Pershing Square Tontine Holdings (PSTH) Warrants, Explained
Pershing Square Tontine Holdings, Ltd. (PSTH) is a blank-check company. Another term for it is a SPAC. These are shell companies that are formed solely with the purpose of going public to raise investment capital and merge with another company.
Bill Ackman's PSTH is a SPAC that trades publicly on the New York Stock Exchange under the ticker symbol "PSTH." This particular SPAC also has warrants that are listed as PSTH.WS. What exactly are stock warrants and how do they work for PSTH?
What are stock warrants?
In general, stock warrants are options a company issues through a trading exchange that give investors the right to purchase shares at a specific price for a set time period. Warrants aren't the same as owning stock and they aren't an obligation to buy shares.
The SEC explains that with SPAC warrants, sometime after the IPO, the SPAC common stock and its warrants might start trading separately on an exchange with their own unique symbols. Therefore, it’s important for SPAC investors to know whether they’re buying units, common stock, or warrants.
In SPACs, warrants are fairly common and the terms for warrants are laid out in the SPAC IPO filing. For PSTH SPAC warrants, the warrants per unit are set at 1/9, which means that each unit is worth 1/9th of a warrant. Investors must buy in multiples of nine because fractional share buying isn't permitted for this SPAC.
Bill Ackman and PSTH
Bill Ackman is the chairman and CEO of Pershing Square Tontine Holdings, Ltd. It's a $5 billion–$7 billion blank-check company. Pershing Square Capital Management, Ackman's company, has invested in companies like Chipotle, Starbucks, Berkshire Hathaway, and Lowe’s.
PSTH SPAC warrants
The warrants for PSTH have an exercise price of $23. Once exercisable, one warrant gives the holder the right to buy one share of PSTH in the future at that $23 price. The timeline before warrants expire can vary depending on the SPAC.

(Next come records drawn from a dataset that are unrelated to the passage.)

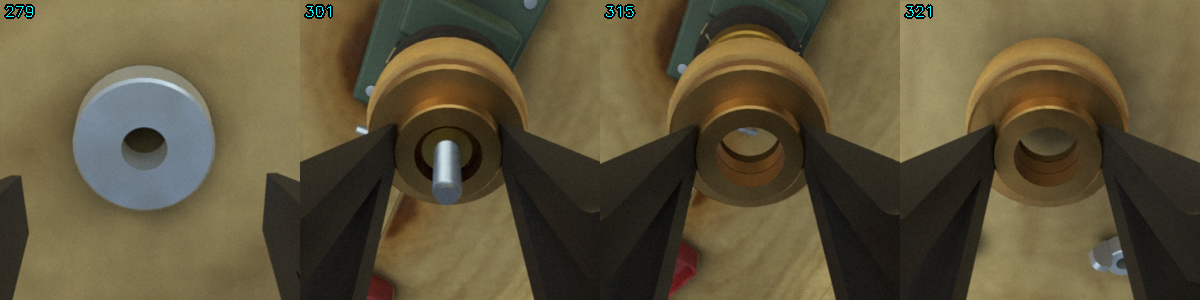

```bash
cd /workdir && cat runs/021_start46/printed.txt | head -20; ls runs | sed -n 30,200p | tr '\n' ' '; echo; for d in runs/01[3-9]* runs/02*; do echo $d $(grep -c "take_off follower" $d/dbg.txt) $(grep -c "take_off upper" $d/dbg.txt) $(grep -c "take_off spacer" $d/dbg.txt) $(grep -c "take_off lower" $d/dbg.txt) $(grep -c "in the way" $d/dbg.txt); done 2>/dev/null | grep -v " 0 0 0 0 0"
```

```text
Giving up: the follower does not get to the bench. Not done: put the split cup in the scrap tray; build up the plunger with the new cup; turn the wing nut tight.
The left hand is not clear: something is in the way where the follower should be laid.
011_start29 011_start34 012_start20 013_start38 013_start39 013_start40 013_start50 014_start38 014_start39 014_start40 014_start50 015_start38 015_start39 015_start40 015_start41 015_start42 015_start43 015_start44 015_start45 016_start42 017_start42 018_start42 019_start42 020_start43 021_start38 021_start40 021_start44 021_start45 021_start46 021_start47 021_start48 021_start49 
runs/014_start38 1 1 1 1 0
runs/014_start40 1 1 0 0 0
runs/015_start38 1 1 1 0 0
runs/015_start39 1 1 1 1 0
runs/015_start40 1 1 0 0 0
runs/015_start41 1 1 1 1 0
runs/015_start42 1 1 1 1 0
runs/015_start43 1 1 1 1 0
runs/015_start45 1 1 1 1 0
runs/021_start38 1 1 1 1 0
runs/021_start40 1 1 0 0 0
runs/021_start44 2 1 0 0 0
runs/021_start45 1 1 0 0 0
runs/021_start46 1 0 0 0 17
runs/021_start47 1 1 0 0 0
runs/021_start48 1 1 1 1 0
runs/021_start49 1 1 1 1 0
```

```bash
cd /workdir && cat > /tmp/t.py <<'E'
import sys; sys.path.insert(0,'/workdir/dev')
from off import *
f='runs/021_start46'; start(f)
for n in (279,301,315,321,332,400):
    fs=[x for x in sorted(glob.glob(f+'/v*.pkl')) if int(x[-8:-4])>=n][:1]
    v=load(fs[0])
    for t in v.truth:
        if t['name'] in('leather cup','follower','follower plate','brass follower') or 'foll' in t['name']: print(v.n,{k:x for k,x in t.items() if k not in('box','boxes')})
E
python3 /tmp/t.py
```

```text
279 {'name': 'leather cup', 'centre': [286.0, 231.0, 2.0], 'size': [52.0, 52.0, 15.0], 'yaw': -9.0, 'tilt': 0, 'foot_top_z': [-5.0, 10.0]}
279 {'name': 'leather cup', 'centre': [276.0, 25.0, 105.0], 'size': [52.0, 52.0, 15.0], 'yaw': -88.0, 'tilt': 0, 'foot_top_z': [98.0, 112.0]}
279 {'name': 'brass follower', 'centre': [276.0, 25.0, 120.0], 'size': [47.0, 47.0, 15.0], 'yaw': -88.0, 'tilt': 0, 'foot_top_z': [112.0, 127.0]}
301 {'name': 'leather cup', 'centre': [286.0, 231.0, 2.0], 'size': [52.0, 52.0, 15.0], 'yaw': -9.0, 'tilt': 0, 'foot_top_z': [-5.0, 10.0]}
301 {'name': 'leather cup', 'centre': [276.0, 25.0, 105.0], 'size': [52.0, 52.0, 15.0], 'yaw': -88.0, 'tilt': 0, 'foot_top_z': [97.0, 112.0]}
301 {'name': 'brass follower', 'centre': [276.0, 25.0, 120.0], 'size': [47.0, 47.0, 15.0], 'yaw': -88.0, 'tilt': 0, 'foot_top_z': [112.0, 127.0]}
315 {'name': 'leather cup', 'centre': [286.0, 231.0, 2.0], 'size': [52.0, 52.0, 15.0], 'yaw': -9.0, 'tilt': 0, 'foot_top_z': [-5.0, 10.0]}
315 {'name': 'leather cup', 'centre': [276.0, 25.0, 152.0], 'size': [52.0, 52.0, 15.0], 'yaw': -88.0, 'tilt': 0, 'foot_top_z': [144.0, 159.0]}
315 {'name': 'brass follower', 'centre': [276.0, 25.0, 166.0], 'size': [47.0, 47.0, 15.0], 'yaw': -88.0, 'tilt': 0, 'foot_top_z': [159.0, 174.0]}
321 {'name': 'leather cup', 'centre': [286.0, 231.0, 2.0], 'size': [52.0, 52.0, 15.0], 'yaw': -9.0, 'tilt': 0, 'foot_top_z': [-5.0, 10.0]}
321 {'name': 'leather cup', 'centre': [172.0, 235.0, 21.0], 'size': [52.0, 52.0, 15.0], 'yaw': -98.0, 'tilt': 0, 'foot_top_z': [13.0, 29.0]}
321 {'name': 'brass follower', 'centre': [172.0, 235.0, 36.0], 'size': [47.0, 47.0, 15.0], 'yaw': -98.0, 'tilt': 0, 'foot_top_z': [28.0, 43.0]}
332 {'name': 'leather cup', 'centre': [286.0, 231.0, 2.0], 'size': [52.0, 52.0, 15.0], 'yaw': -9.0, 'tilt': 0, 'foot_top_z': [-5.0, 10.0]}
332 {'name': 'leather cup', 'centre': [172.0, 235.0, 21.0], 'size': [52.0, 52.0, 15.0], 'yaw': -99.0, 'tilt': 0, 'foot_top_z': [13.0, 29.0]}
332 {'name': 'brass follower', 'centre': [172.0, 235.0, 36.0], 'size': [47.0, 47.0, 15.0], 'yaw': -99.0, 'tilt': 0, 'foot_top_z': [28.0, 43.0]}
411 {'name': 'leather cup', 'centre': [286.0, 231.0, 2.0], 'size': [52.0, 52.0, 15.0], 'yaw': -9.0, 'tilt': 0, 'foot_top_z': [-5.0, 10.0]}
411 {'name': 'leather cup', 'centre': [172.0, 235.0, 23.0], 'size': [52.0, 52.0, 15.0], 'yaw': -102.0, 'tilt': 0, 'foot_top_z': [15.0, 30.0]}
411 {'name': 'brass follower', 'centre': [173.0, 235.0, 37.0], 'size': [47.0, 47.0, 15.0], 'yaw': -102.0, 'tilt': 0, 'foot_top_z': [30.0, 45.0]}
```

According to Wolves of Investing, the PSTH SPAC IPO date was July 22, 2020. The earliest that warrants will be exercisable is 12 months after that, or July 22, 2021. This also must be at least 30 days post-merger.
When PSTH SPAC warrants expire
The PSTH SPAC warrants are structured differently than what's typical for SPACs, according to Wolves of Investing. Generally, warrants for a SPAC expire if the SPAC ends up terminating before a merger can take place.
The PSTH SPAC has some other clauses about its warrants. Management will have the right to redeem warrants if the share price is at $36 or higher for 20 out of 30 trading days. A similar clause is in place for share prices of $20 and up for 20 out of 30 trading days.
Other SPACs usually have a share price of $10 and include a clause where management can redeem warrants if the price hits or exceeds $18 per share for a certain number of trading days.
If warrants aren't redeemed early, they usually expire five years after the merger of the SPAC with a target company. Investors who purchase warrants should be aware of the expiration date because warrants can become practically worthless if they expire.